Thursday 1 October 2009

Book Review: Benjamin Graham on Investing, ed. by Rodney Klein, commentary by David Darst


Job ad ... Value Investor: must be highly skilled in dissecting financial statements, especially reading between the lines and uncovering what management may be deliberately or unwittingly concealing; must have great patience and diligence in calculating and estimating data; must be able to separate wheat data from chaff data; must combine internal financial data with external market psychology and national or global economic forces; must have the courage and confidence in one's conclusions to go against the flow of popular and/or professional market opinion or prices; must have the judgement to know when to hold 'em or fold 'em.

Those are some of the thoughts coming to my mind while reading this collection of original writings by the seminal value investor Benjamin Graham. We can see how the master thinks and assembles data into a cohesive analysis. The big question for the individual investor - could I do the same?

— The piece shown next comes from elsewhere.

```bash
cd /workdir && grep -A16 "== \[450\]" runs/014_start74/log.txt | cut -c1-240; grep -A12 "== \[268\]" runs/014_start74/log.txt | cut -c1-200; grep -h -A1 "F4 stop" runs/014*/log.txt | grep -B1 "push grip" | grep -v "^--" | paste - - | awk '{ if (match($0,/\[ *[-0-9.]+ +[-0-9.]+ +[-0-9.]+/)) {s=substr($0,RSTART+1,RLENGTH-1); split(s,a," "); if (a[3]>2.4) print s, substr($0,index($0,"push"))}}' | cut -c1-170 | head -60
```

Graham speaks for himself in the book through the articles. I wish the editor Klein and commentator Darst had done more to enhance their teaching value by drilling into Graham's analysis, as for example, Jason Zweig does in the Graham classic The Intelligent Investor. For instance, in this day of information overload, it easy to get swamped by irrelevant or misleading details. Could Klein/Darst not have reconstructed the moment in time to say what Graham left aside, or even better to say what he missed? I was asking myself, "so no one is perfect, how good were Graham's analyses in retrospect?" After all, one feature of good investing is to learn from one's mistakes.

Further to that line of thought, I made a small effort to delve into one article, that comparing American Agricultural Chemical (AGR) and Virginia-Carolina Chemical (VC). In the book, Graham says VC is the better buy. Was he right? There's not much to be found through Google for those companies, neither of which exists today (more on that in a minute). From what I did find, Graham was correct, sort of. As of Graham's writing around September 1918, AGR's common share price was $100 and VC's $53. A scant four years later at the end of 1922, their prices were: AGR $32, down 68% and VC $25, down 53%. The Dow Jones Index had moved up from the low 80s to the mid 90s. VC was thus better than AGR in a relative sense but neither was good in an absolute sense. What was Graham's mistake? This, I believe: "... the particular strength of both companies lies in the benefits they will experience from the return of peace. (p.70) ... They have more to hope and less to fear from the future than perhaps any other industry (p.73) ..." In fact, the US suffered a severe postwar recession during 1920 and 1921, not a peace bonus. As fine as was Graham's backward looking analysis, he got the forecasting bit wrong it seems. I did not trace AGR's and VC's history to know whether Graham's conclusion would have made money at any point - that's what Klein and Darst should have done, instead of waxing lyrical about the Aeneid. (It's a bit over the top to say that Graham's writings, well crafted as they are, rank on the same level.)

As for disappearing companies, it is remarkable how few of those mentioned in the book exist today. Capitalism sees companies rise and fall quickly. The mighty of yesterday are gone today. To some degree the foundation of value investing is that the future will be like the past and/or present for a company, e.g. when we buy companies with a record of steady dividend growth, we assume that will continue. For those who don't pretend to know, there's passive index investing.

As a result, this book has no direct investing value relative to today's markets and companies. It is of some pedagogical value for value aficionados, since it is always worthwhile reading the original of any sector's leading mind, like Graham is acknowledged to be.